Elevated expression of IDO activity in myeloid and neuron cells of the lymphoid and CNS tissues was closely associated with clinical signs of JE. Furthermore, inhibition of IDO activity enhanced resistance to JE, reduced the viral burden in lymphoid and CNS tissues, and resulted in early and increased CNS infiltration by Ly-6C(hi) monocytes, NK, CD4(+), and CD8(+) T-cells. JE amelioration in IDO-ablated mice was also associated with enhanced NK and JEV-specific T-cell responses. More interestingly, IDO ablation induced rapid enhancement of type I IFN (IFN-I) innate responses in CD11c(+) dendritic cells (DCs), including conventional and plasmacytoid DCs, following JEV infection. This enhanced IFN-I innate response in IDO-ablated CD11c(+) DCs was coupled with strong induction of PRRs (RIG-I, MDA5), transcription factors (IRF7, STAT1), and antiviral ISG genes (Mx1, Mx2, ISG49, ISG54, ISG56). IDO ablation also enhanced the IFN-I innate response in neuron cells, which may delay the spread of virus in the CNS. Finally, we identified that IDO ablation in myeloid cells derived from hematopoietic stem cells (HSCs) dominantly contributed to JE amelioration and that HSC-derived leukocytes played a key role in the enhanced IFN-I innate responses in the IDO-ablated environment.

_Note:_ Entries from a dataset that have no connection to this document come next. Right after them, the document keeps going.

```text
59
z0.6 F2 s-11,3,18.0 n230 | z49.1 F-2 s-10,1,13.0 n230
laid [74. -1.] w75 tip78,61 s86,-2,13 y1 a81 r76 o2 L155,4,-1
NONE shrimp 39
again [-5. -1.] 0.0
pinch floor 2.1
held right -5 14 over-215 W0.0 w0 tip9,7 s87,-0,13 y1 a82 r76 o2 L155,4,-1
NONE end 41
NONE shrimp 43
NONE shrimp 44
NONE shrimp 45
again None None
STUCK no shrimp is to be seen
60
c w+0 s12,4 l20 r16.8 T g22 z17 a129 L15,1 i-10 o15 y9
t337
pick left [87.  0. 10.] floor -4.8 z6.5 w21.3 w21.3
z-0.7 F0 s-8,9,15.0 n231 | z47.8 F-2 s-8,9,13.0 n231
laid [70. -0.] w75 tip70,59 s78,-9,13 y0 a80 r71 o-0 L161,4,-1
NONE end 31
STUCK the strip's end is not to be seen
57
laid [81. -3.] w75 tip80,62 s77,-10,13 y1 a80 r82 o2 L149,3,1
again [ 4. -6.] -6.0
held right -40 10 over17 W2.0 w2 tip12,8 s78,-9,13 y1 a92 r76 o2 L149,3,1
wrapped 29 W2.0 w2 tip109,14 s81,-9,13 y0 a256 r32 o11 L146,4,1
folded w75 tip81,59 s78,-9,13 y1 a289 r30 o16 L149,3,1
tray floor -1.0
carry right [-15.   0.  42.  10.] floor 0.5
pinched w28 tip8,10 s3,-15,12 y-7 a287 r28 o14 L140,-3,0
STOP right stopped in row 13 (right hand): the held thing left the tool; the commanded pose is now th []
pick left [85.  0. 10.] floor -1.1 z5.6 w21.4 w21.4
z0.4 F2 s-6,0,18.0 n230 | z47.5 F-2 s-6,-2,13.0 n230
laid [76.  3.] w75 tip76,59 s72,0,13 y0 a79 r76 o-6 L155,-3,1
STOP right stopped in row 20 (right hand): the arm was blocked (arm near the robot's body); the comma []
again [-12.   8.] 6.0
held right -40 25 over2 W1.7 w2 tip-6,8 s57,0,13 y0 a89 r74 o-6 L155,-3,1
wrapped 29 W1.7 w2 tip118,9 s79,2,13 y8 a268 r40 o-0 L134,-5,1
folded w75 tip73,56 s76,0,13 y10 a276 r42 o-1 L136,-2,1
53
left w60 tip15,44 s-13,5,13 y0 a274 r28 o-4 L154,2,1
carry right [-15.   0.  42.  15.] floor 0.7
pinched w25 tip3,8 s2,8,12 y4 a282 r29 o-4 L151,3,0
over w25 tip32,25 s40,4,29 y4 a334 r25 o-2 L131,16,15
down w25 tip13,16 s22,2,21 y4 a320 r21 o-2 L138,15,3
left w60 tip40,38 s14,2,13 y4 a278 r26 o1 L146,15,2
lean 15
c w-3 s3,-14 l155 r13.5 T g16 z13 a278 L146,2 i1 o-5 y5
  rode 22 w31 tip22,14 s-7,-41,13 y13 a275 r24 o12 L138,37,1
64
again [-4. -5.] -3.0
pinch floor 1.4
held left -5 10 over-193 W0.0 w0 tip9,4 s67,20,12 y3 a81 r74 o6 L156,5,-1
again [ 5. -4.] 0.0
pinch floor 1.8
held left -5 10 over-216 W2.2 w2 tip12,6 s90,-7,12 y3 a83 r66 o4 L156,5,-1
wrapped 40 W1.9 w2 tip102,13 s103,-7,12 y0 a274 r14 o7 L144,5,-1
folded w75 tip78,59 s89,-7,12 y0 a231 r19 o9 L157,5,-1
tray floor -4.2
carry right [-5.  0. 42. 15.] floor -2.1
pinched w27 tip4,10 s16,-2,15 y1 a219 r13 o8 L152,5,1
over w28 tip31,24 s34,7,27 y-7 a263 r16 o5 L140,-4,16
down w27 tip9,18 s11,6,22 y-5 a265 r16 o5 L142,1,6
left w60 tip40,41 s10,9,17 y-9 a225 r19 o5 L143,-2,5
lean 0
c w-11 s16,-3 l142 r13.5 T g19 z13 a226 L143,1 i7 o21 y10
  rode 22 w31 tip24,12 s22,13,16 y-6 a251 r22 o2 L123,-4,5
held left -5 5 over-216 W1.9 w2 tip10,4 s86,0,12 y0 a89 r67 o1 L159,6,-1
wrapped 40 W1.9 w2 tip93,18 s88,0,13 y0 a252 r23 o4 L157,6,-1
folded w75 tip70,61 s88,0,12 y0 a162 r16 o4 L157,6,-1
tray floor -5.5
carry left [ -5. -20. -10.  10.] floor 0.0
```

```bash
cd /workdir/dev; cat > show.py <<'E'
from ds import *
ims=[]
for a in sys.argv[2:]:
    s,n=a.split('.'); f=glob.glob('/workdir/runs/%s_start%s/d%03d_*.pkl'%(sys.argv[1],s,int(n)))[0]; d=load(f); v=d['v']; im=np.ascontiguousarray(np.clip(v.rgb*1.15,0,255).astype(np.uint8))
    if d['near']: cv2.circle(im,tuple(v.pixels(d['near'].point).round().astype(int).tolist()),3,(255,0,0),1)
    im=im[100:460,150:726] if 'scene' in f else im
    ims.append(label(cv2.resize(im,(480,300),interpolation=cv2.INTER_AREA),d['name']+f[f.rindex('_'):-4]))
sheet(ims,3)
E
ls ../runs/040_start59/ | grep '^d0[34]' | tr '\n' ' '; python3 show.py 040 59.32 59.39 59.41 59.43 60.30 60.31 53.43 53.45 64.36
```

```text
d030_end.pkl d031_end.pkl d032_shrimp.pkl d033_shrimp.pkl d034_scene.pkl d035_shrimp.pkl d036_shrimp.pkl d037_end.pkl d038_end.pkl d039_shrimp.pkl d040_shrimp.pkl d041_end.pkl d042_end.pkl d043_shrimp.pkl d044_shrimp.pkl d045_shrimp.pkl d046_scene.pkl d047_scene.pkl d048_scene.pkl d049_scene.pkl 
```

Inhibition of IDO activity ameliorated JE via enhancement of antiviral IFN-I/II innate and adaptive T-cell responses and increased CNS infiltration of peripheral leukocytes. Therefore, our data provide valuable insight into the use of IDO inhibition by specific inhibitors as a promising tool for therapeutic and prophylactic strategies against viral encephalitis caused by neurotropic viruses.
日本脑炎(JE)是病毒性脑炎的主要病因,其特征是感染嗜神经性日本脑炎病毒(JEV)后发生广泛的神经炎症。吲哚胺2,3-双加氧酶(IDO)已被确定为一种与免疫调节功能相关的酶。尽管已推测IDO在病毒复制中具有调节作用,但IDO活性在嗜神经性病毒引起的脑炎中的体内作用尚未得到充分研究。
通过基因敲除或使用特异性抑制剂抑制IDO活性的小鼠,在感染后检测其死亡率和临床症状。通过白细胞在中枢神经系统(CNS)的浸润和细胞因子表达来评估神经炎症。还分析了IDO表达、病毒载量、JEV特异性T细胞以及I/II型干扰素(IFN-I/II)固有免疫反应。
淋巴组织和CNS组织的髓样细胞和神经元细胞中IDO活性的升高表达与JE的临床症状密切相关。此外,抑制IDO活性可增强对JE的抵抗力,降低淋巴组织和CNS组织中的病毒载量,并导致Ly-6C(hi)单核细胞、NK细胞、CD4(+)和CD8(+) T细胞早期且增加地浸润CNS。IDO基因敲除小鼠中JE的改善还与NK细胞和JEV特异性T细胞反应增强有关。更有趣的是,IDO基因敲除在JEV感染后诱导CD11c(+)树突状细胞(DCs),包括传统DCs和浆细胞样DCs中I型干扰素(IFN-I)固有免疫反应迅速增强。IDO基因敲除的CD11c(+) DCs中这种增强的IFN-I固有免疫反应与PRRs(RIG-I、MDA5)、转录因子(IRF7、STAT1)和抗病毒ISG基因(Mx1、Mx2、ISG49、ISG54、ISG56)的强烈诱导相关。IDO基因敲除还增强了神经元细胞中的IFN-I固有免疫反应,这可能会延迟病毒在CNS中的传播。最后,我们确定造血干细胞(HSCs)来源的髓样细胞中的IDO基因敲除对JE的改善起主要作用,并且HSC来源的白细胞在IDO基因敲除环境中增强的IFN-I固有免疫反应中起关键作用。
抑制IDO活性通过增强抗病毒IFN-I/II固有免疫和适应性T细胞反应以及增加外周白细胞向CNS的浸润来改善JE。因此,我们的数据为使用特异性抑制剂抑制IDO作为针对嗜神经性病毒引起的病毒性脑炎的治疗和预防策略的有前景工具提供了有价值的见解。